Une cinquantaine d’étudiants des autres centres UNED ont passé l’examen ce mardi et ce vendredi ce sera le tour d’une cinquantaine d’autres centres, toujours avec ChatGPT comme assistant. Les premiers candidats n’ont formulé aucune objection, ni pendant l’examen ni après. Ils ont été avertis dans un pied de page : « Source du texte principal et des questions suivantes : ChatGPT (https://chat.openai.com; date d’accès : 11.04.2023) ».
A titre expérimental, les évaluateurs allemands de l’UNED vont corriger avec ChatGPT. « Nous avons reçu les examens numérisés et je vais vous demander de corriger et de marquer le texte en rouge. Mais la première et dernière responsabilité que nous allons avoir, c’est l’aide. Je ne sais pas comment ChatGPT va se comporter, mais il détecte des choses très raisonnables dans les exemples sur le Web. Parfois, les gens le voient comme le grand gourou. Non, c’est comme ça, parfois il se trompe. De toute évidence, cela ne remplacera pas la correction car il s’agit d’un sujet plus complexe. Il ne faut pas oublier que c’est un outil très dynamique qui apprend ».

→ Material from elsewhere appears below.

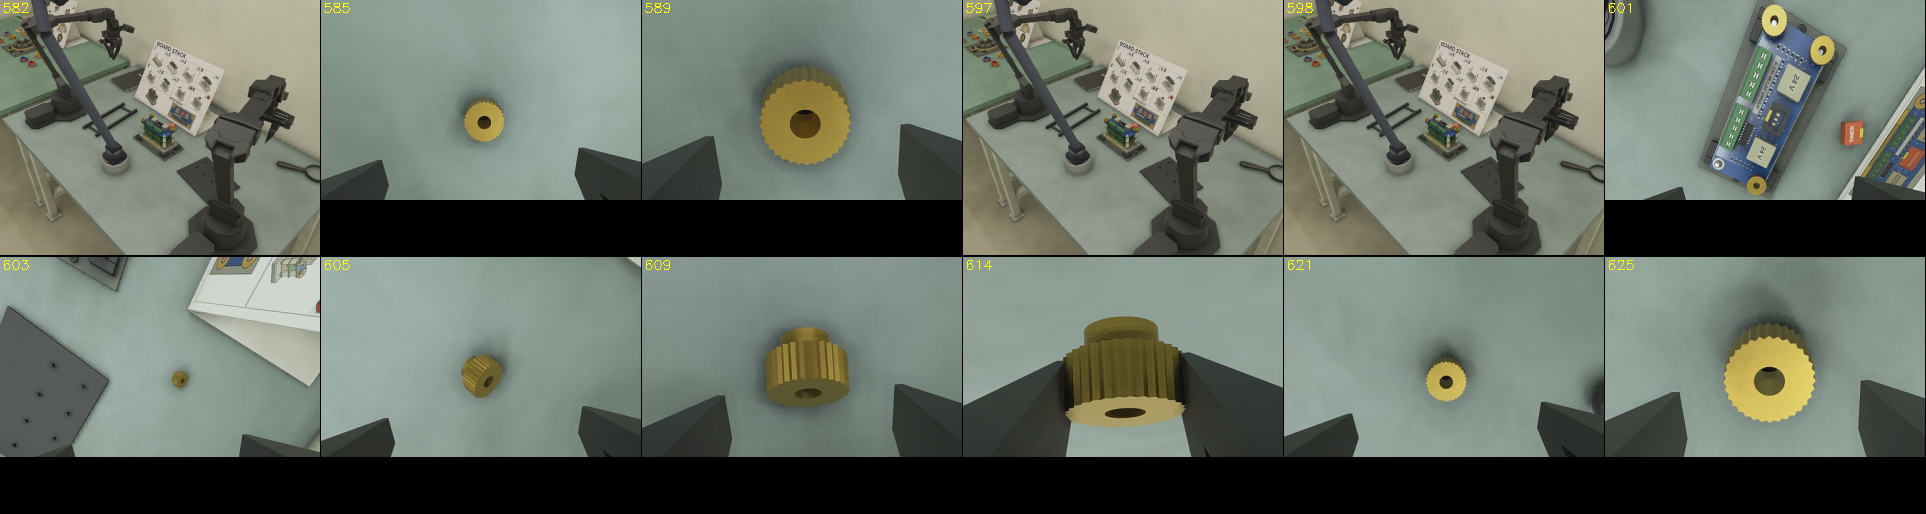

Ruipérez a été impliqué dans l’énorme défi que 200 000 étudiants de cette université, équivalent à la population de Pampelune ou de la ville d’Almería, se connectent par ordinateur pour recevoir des cours et son nouveau défi est cet outil. Sur la plateforme allemande UNED, ils utilisent ChatGPT pour proposer des textes et des exercices. « Vous pouvez lui dire : ‘Faites-moi un texte sur l’Allemagne dans lequel les mots sont omis ―pour qu’ils comblent les lacunes― et posez des questions sur les formes verbales’, par exemple », poursuit Ruipérez. « Et puis tu dis : ‘Numérote les trous [de las palabras] et inclut la solution ». Évidemment, vous le vérifiez plus tard, mais le texte brut représente 80 % du travail. Vous perdez la peur de la feuille blanche ».
Nuria Oliver, experte en intelligence artificielle, s’est penchée là-dessus dans une récente interview à EL PAÍS : « Il sera très difficile pour un être humain de résister à la tentation de ne pas demander à un grand modèle de langage de déchirer une page blanche. Bien que cela nous aidera peut-être à démarrer et nous continuerons. Mais il y aura aussi des créations algorithmiques, dans lesquelles il n’y a aucune garantie de véracité, même si cela semble très crédible ».